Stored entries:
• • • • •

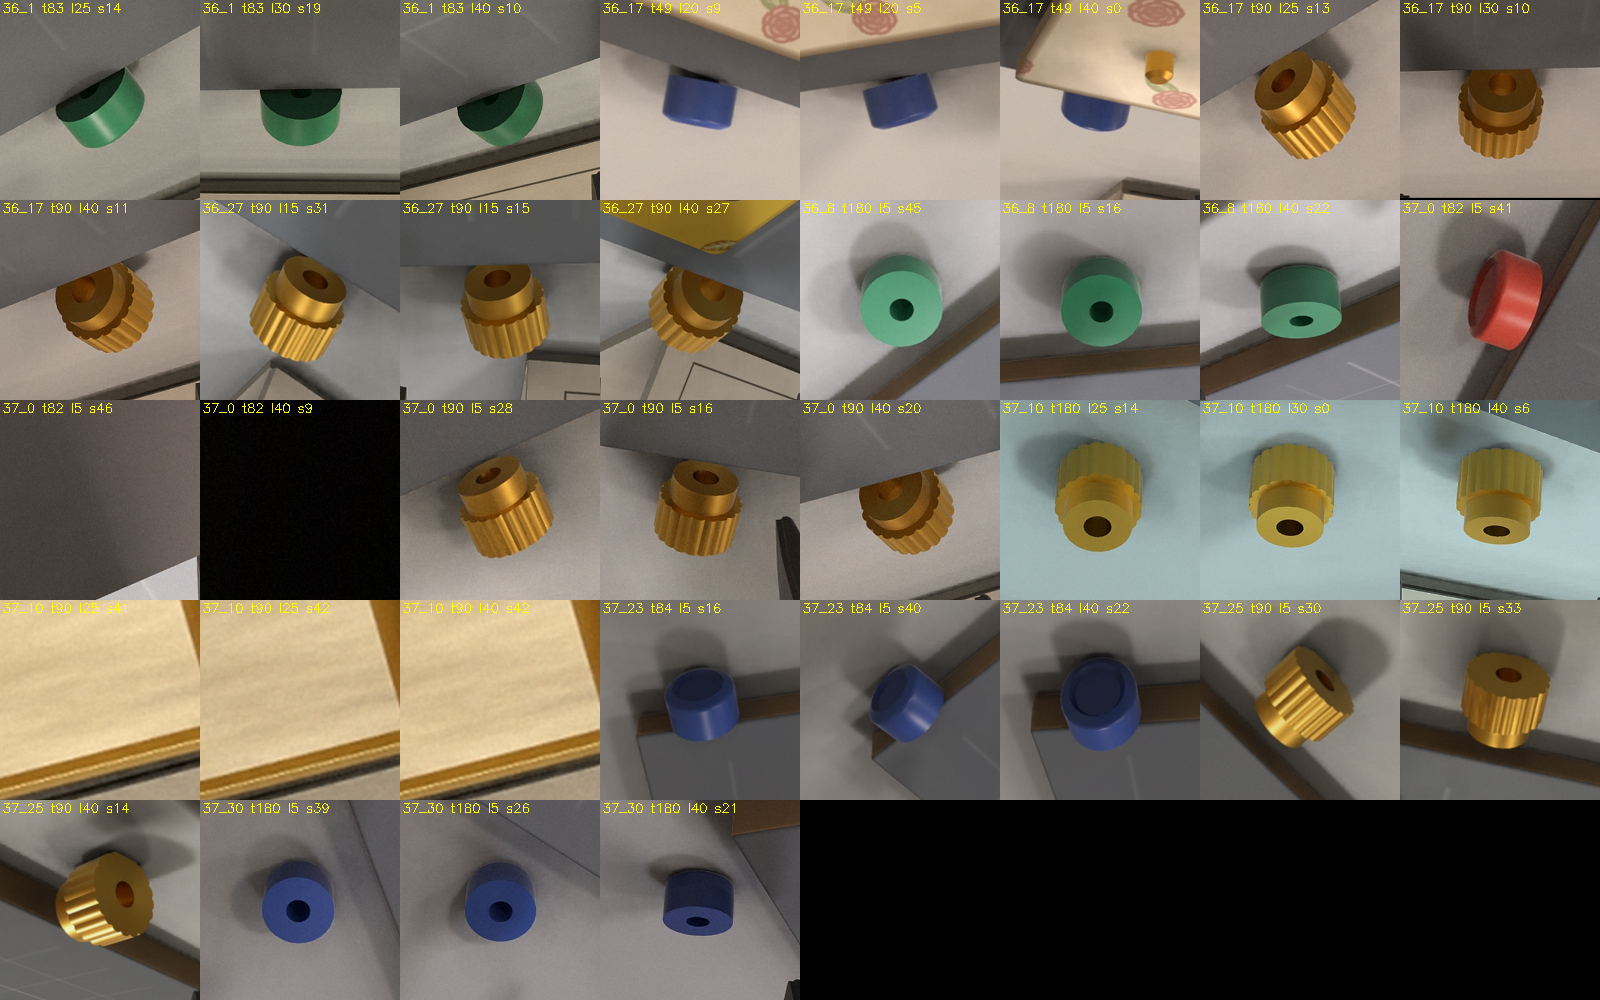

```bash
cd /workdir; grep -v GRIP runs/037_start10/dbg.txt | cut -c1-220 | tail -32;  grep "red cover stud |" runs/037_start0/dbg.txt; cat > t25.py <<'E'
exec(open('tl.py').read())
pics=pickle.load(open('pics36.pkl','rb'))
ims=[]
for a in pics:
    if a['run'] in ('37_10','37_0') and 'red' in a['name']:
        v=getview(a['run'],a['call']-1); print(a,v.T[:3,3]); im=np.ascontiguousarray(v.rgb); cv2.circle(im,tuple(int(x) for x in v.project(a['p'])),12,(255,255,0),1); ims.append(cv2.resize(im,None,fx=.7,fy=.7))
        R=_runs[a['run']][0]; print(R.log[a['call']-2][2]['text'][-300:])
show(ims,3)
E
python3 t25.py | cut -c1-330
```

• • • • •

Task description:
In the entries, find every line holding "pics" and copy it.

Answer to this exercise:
pics=pickle.load(open('pics36.pkl','rb'))
for a in pics:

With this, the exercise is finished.